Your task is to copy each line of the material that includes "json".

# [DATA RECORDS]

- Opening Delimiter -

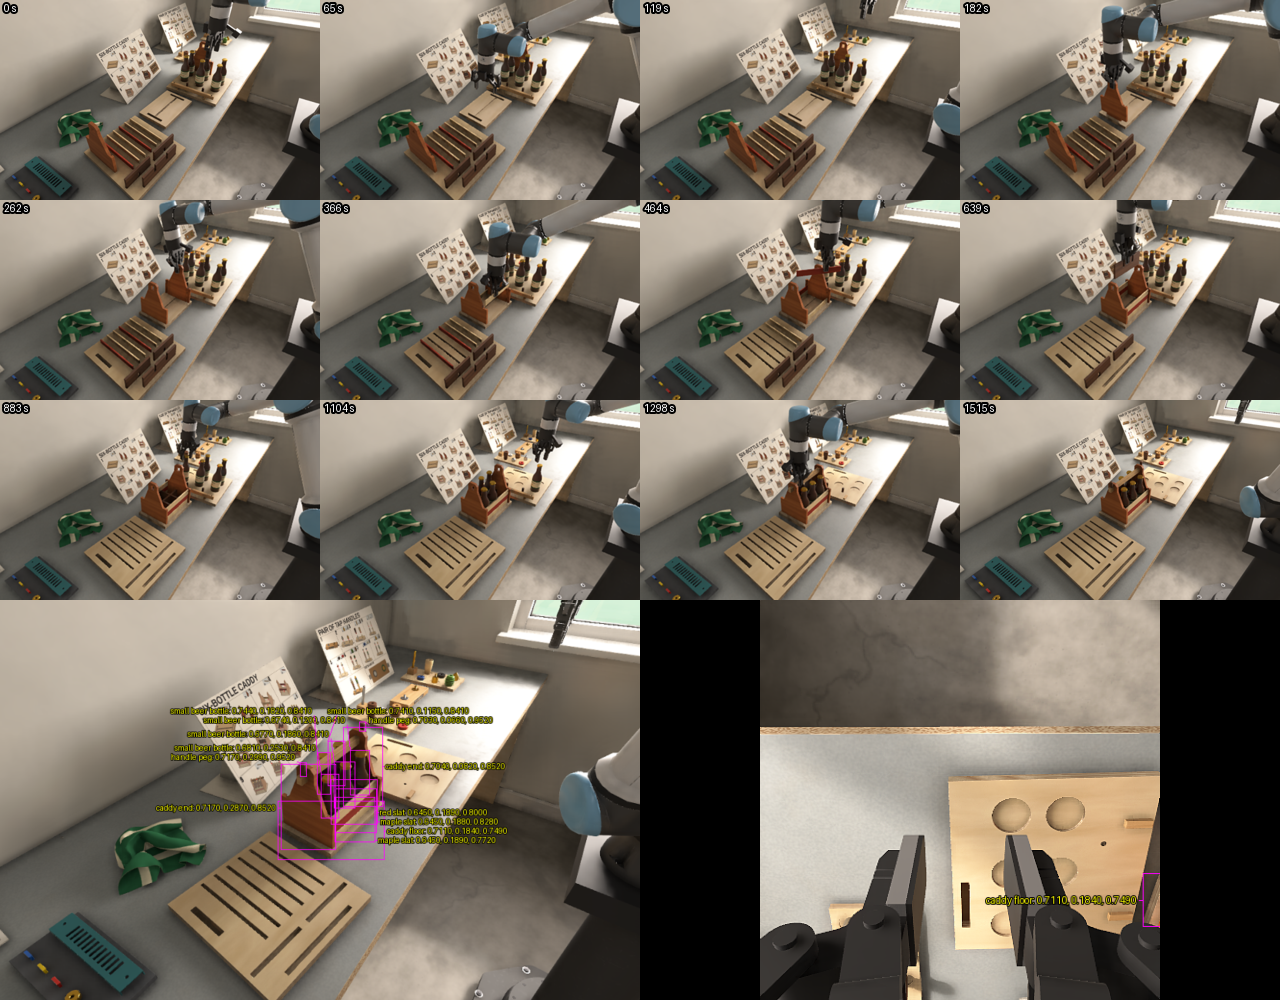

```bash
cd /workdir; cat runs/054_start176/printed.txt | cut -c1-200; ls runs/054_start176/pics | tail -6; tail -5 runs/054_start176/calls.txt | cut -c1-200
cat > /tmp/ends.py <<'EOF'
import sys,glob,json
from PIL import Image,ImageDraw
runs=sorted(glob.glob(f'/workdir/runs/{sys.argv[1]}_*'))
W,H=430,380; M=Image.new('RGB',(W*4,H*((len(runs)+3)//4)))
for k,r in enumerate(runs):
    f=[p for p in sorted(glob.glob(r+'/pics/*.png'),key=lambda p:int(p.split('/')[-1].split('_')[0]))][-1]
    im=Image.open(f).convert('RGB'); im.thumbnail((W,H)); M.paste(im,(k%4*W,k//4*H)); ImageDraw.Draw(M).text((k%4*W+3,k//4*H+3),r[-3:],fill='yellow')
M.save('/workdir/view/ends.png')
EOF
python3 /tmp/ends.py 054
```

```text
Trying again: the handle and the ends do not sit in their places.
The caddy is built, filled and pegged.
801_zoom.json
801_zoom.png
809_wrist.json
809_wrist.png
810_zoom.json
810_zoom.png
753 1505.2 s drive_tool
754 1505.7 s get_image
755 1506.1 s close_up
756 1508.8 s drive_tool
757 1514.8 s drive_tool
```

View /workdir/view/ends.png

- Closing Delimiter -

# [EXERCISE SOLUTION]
import sys,glob,json
801_zoom.json
809_wrist.json
810_zoom.json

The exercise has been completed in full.